Обои на стыках лохматились, как береста, и рисунок их стал уже непонятен. На стенах висели пейзажи работы безвестных живописцев – с пылью и шерстинками, налипшими на шершавый рельеф мазков. Еще тут были репродукции, календарь за позапрошлый год – с котенком в корзинке, – и над самой кроватью, жуткой и продавленной, висел фотопортрет покойной хозяйки комнаты. На нем она осталась относительно молодой – лет тридцати пяти, – густо, как раньше говорили, намазанной, неестественно повернутой телом в анфас, а лицом – в профиль. Над черно-дымчатым воротником скорбно и томно нависал ее внушительный нос.

Шторы на огромном многостворчатом окне можно было двигать только с помощью специальной палки, иначе обрывались крючки. На широком подоконнике стояли горшки с толстенькими, неживыми какими-то фиалками – после смерти хозяйки их приютили соседки, а теперь вот вернули, бодрыми и похорошевшими.

А еще тут был стенной шкаф. Сначала Лида растерялась, увидев в одной из стен обычную деревянную дверь – почти такую же, как входная.

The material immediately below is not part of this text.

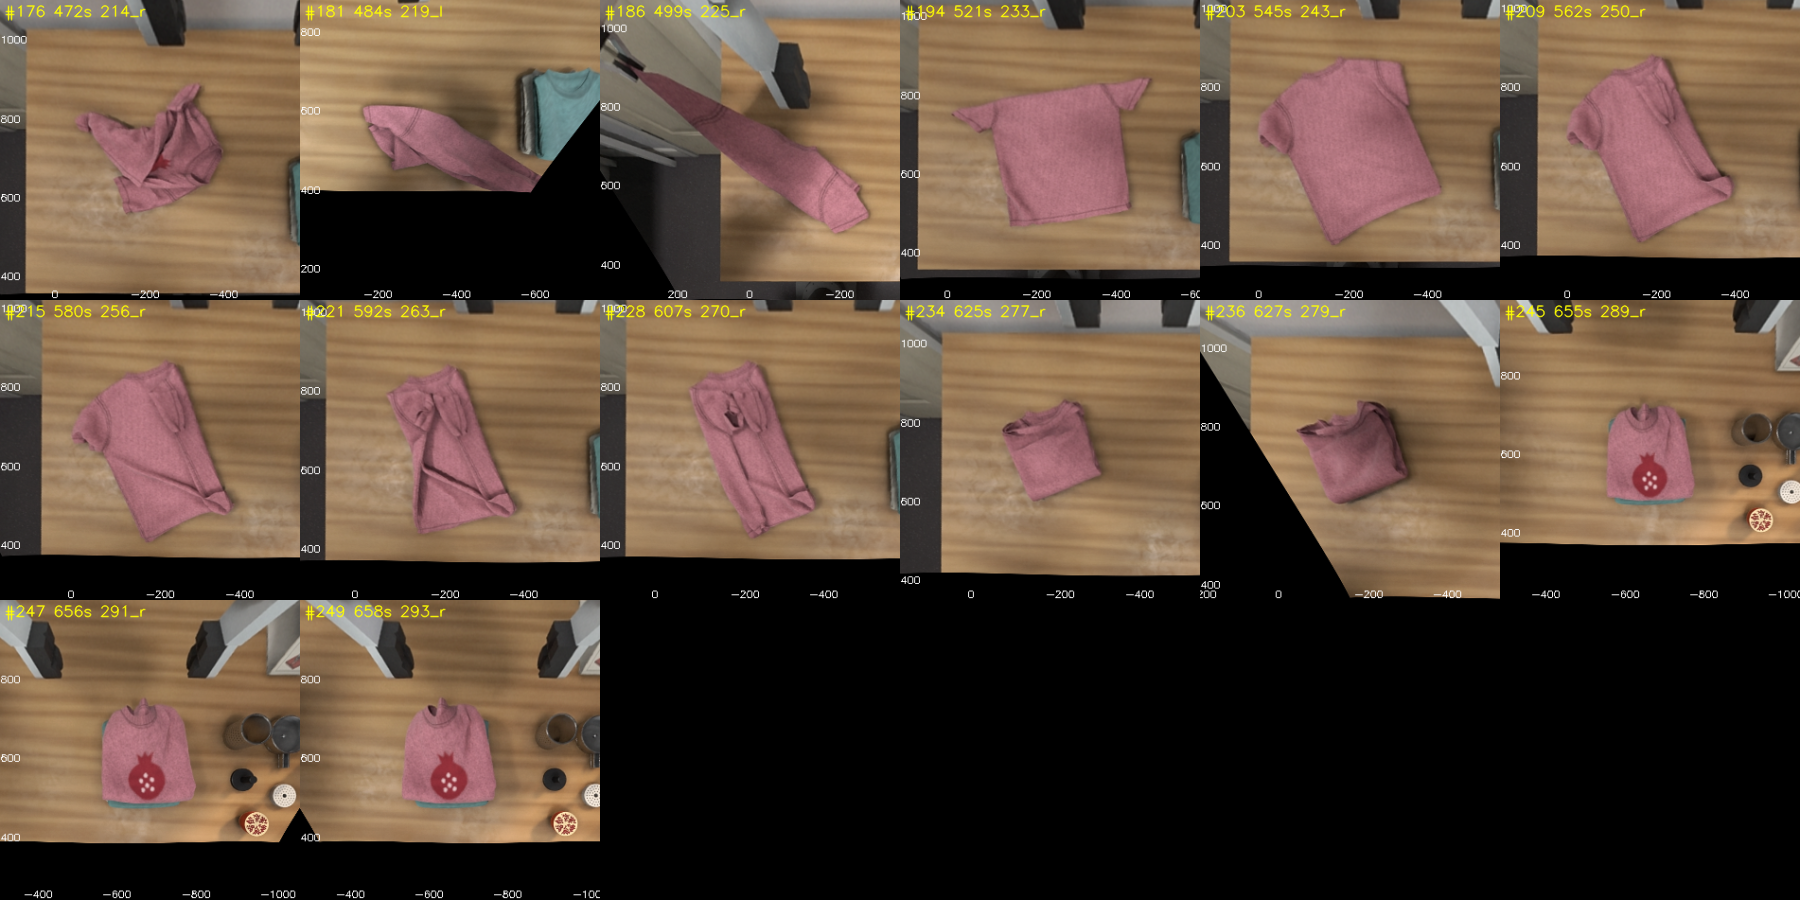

Она решила, что дверь ведет в соседнюю комнату, и немного расстроилась – ей так хотелось своей, изолированной жизни. Но, приоткрыв дверь, Лида радостно и облегченно выдохнула – там был крохотный, в полшага глубиной закуток, слишком незначительный, чтобы носить гордое имя кладовки. На полках в стенном шкафу хранились осиротевшие запасы муки и гречки, которые мирно уживались с мотками ниток и веревок, тряпочками, коробочками и другой мелочью. Пахло оттуда сложносочиненно.

Ксеня, увидев впервые стенной шкаф, чуть не задохнулась от восторга и от уважения к древнему мышиному убежищу. В шкафу можно было спрятаться ото всех и жить. Или сделать тайник. Или просто закрыться и терпеть, пока духота и темнота не выгонят наружу.